Репортажи | страница 44
— Мы хотели содрать шкуру с гука,— рассказывал мне солдат.— Ну, он, конечно, мертвый был, но тут приходит лейтенант и говорит: «Сдурели совсем? Здесь журналист шляется, хотите, чтоб он на вас нарвался? Головой думать надо, ясно? Всему есть время и место».
— Жаль, вас не было с нами на прошлой неделе,— сказал другой солдат, когда мы возращались с операции, не сумев войти в соприкосновение с противником.— Столько гуков перебили, даже неинтересно.
Неужели это возможно — быть там и не испытывать ни малейших угрызений? Нет, невозможно. Просто никак. Я знаю, я же был не один такой. Где все они сейчас? (А я где сейчас?) Я был настолько к ним близок, насколько можно быть близким, не становясь одним из них. И настолько от них далек, насколько позволяли пределы планеты. Одним лишь словом «отвращение» не выразить того, то они у меня вызывали. Они выбрасывали людей из вертолетов, травили связанных пленников собаками. Слово «жестокость» раньше просто было для меня словом. Но «презрение» — всего лишь одна из красок в картине мироздания, где другие краски — доброта и милосердие. Я думаю, что те, кто говорил, что оплакивают одних лишь вьетнамцев, на самом деле не оплакивали никого, если у них не нашлось ни слезинки хотя бы для одного из этих мужчин и юнцов, у которых были отобраны или исковерканы жизни.

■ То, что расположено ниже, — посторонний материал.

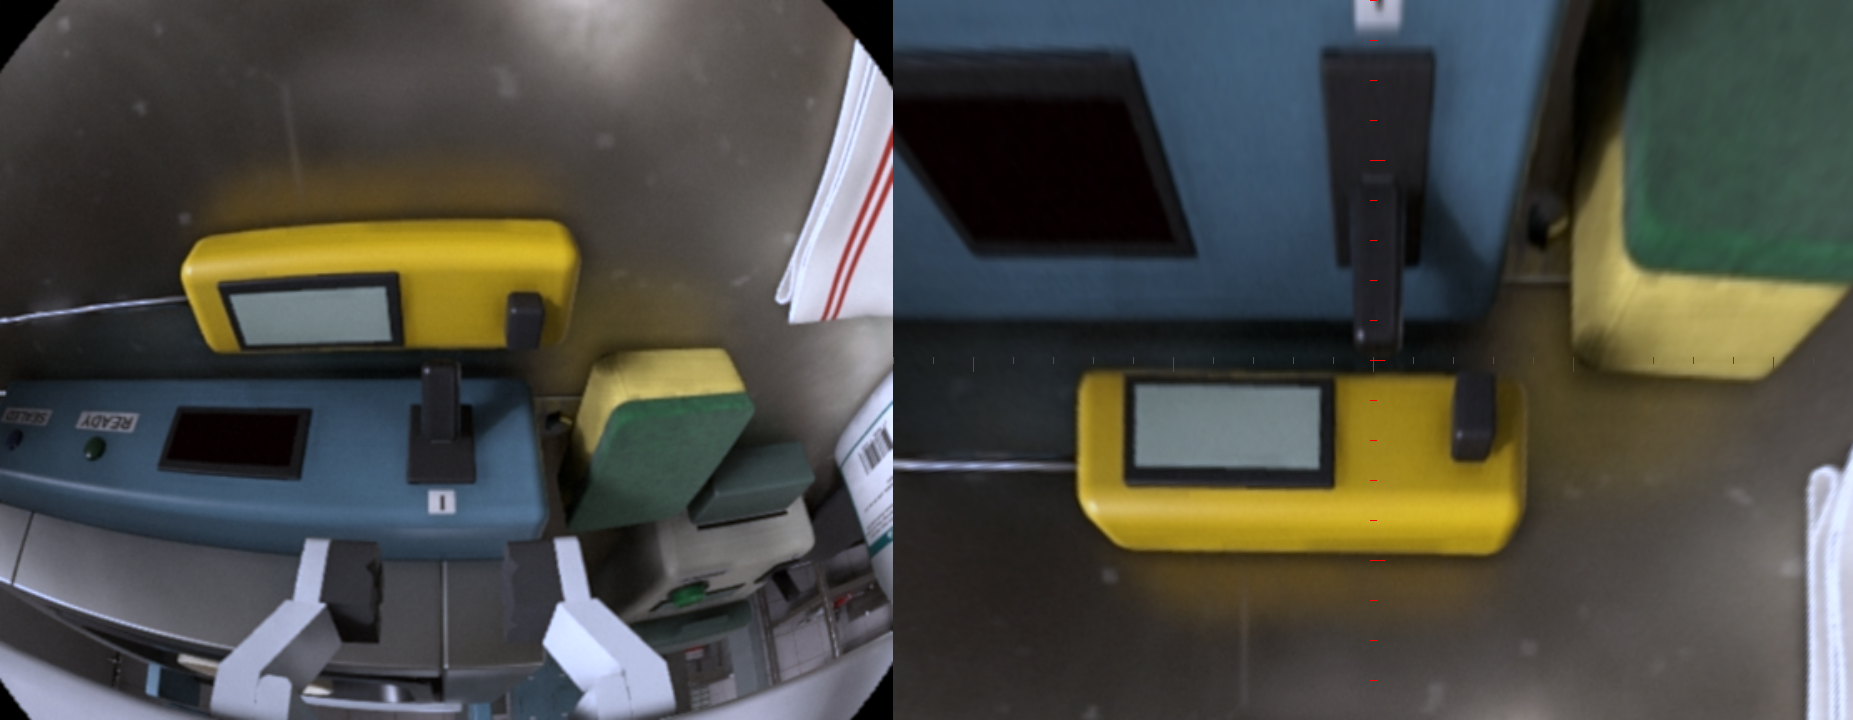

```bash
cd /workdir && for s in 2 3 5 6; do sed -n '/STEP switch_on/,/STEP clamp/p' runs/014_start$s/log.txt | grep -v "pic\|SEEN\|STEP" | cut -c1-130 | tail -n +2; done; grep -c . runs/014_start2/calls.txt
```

И разумеется, мы с ними были свои люди. Я объясню вам, насколько свои: они служили моей винтовкой, и служили с моего позволения. Я никогда не позволял им рыть за меня окопы или таскать мое снаряжение, хотя солдаты всегда предлагали, но я позволял им стрелять, пока я смотрел. Может, ради них, а может, и нет. Мы обеспечивали друг друга взаимными услугами, и обмен совершался исправно, но как-то раз я оказался не на своем месте: залег за ограждением из мешков с песком на аэродроме в Канто, прикрывая огнем из автомата пытавшуюся пробиться обратно к нам группу из четырех человек, посланную прощупать намерения противника. Последняя моя история о войне.
Первая ночь наступления «Тэт» застала нас в лагере частей специального назначения, расположенном в Дельте. Насколько мы понимали, мы были окружены. Новости поступали только плохие: из Гуэ, из Квинон, из Кхесана, из Банметуота, из самого Сайгона. Мы думали в тот момент, что Сайгон уже пал: захвачены посольство, весь Шолон; горит Таншоннят, нас вышибли отовсюду, кроме Аламо>[28]. В тот момент я не был журналистом, я был стрелком.
Утром на поле — в направлении огня, который мы вели,— обнаружились трупы десятка вьетнамцев. Мы послали грузовик погрузить их и убрать. Произошло все очень быстро, как обычно об этом рассказывают, как рассказывает каждый, хоть раз побывавший в подобной переделке. Мы сидели, покуривая марихуану, прислушиваясь к взрывам, которые приняли за доносящийся из города новогодний фейерверк. А шум все приближался и приближался, пока дурман с нас не сняло как рукой. Потом оказалось, что ночь уже прошла и я гляжу на разбросанные вокруг меня расстрелянные обоймы, понимая, как трудно понять даже самого себя. За всю свою жизнь не припомню, чтобы когда-нибудь чувствовал себя таким усталым, таким изменившимся, таким счастливым.